Deprescribing protocols have the potential to improve cognition and reduce falls in people with multiple sclerosis (MS) by carefully reducing or stopping medications that may contribute to cognitive impairment, dizziness, or balance problems. MS is a complex neurological condition often treated with multiple medications, some of which can have side effects that negatively affect brain function and physical stability. By systematically reviewing and adjusting these medications, healthcare providers aim to minimize polypharmacy-related risks while maintaining disease control.

People with MS frequently take a variety of drugs, including disease-modifying therapies, symptomatic treatments, and medications for comorbid conditions. This polypharmacy can increase the risk of adverse effects such as sedation, confusion, and orthostatic hypotension, all of which can impair cognition and increase fall risk. Deprescribing protocols involve a structured approach to identifying medications that may no longer be necessary, are potentially harmful, or could be replaced with safer alternatives. This process requires careful assessment of each drug’s benefits and risks in the context of the individual’s current health status.

Improving cognition through deprescribing is possible because some medications, especially those with sedative properties or anticholinergic effects, can worsen cognitive function. Reducing or stopping these drugs may lead to clearer thinking, better attention, and improved memory. For example, benzodiazepines and certain sleep aids, often prescribed for anxiety or insomnia in MS, can cause drowsiness and cognitive slowing. Deprescribing these under medical supervision can enhance mental clarity.

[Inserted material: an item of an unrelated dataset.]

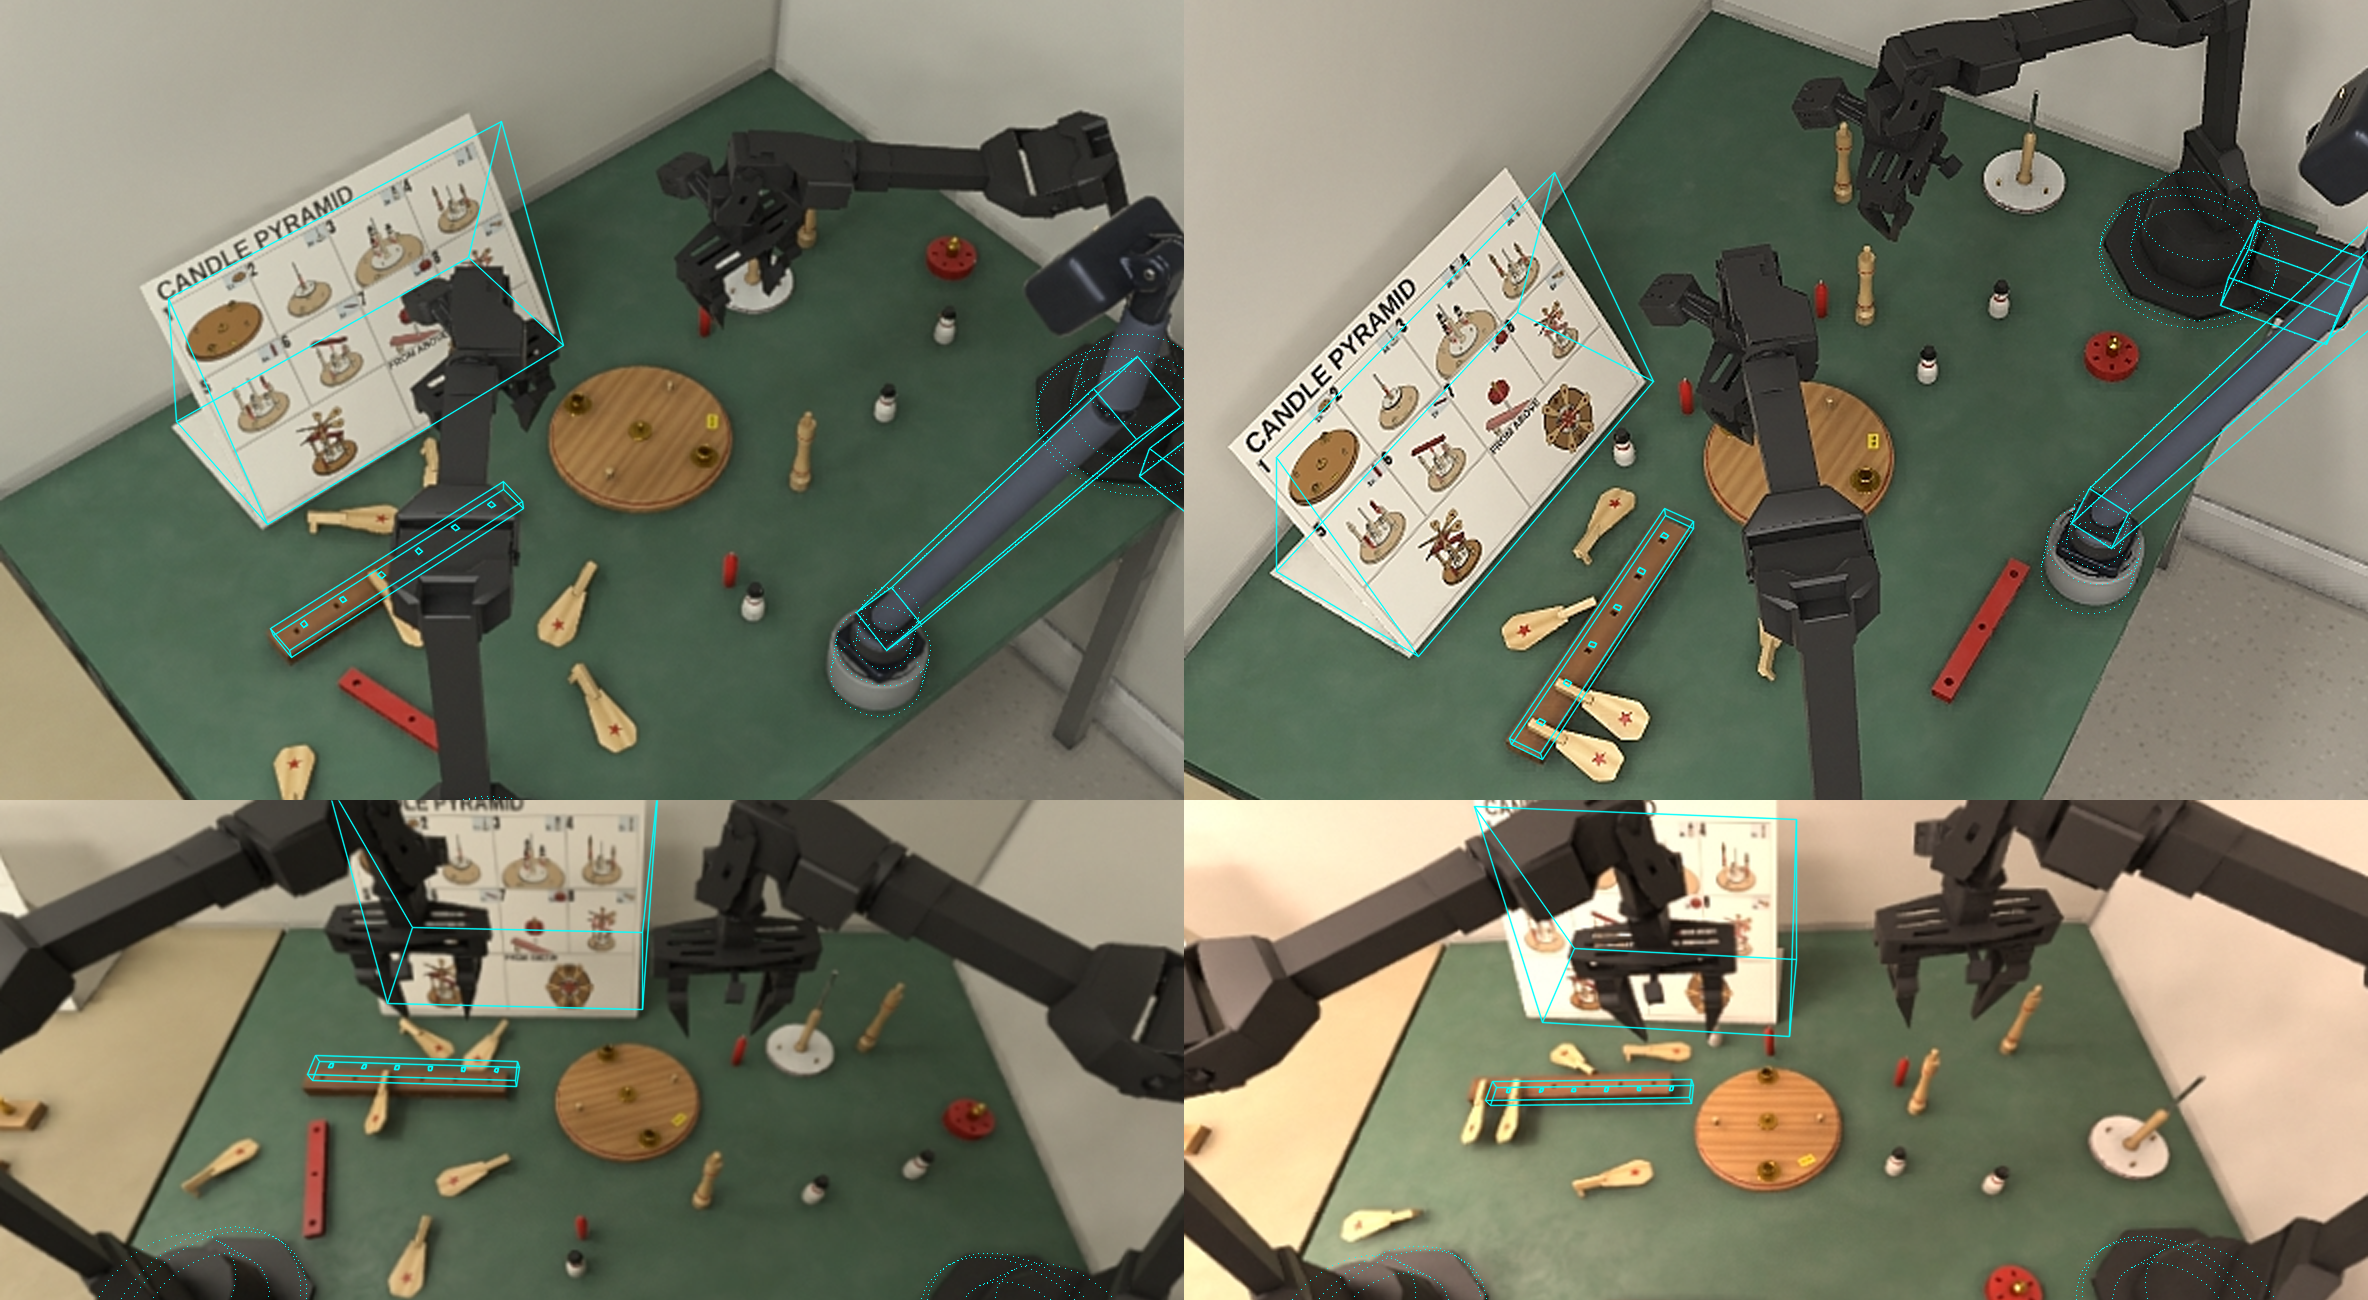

Regarding falls, many medications can cause dizziness, low blood pressure, or muscle weakness, all of which increase the likelihood of falling. By deprescribing such medications, patients may experience improved balance and coordination. Additionally, reducing the total medication burden can lessen fatigue and improve overall physical function, further decreasing fall risk.

Successful deprescribing in MS requires a multidisciplinary approach involving neurologists, pharmacists, physical therapists, and primary care providers. It also depends on patient education and engagement to ensure adherence and monitoring for withdrawal effects or symptom recurrence. Deprescribing is not about stopping all medications but about optimizing therapy to maximize benefits and minimize harms.

In some cases, adjunct therapies such as oxygen therapy or lifestyle interventions like physical exercise may complement deprescribing efforts by enhancing neurological function and reducing symptoms that contribute to cognitive decline and falls. For example, improved oxygenation can support cellular health in the nervous system, potentially aiding recovery and function.

Overall, while more research is needed to establish standardized deprescribing protocols specifically for MS, the principles of reducing unnecessary or harmful medications hold promise for improving cognition and reducing falls in this population. Careful, individualized medication review and adjustment can lead to better quality of life and safer mobility for people living with MS.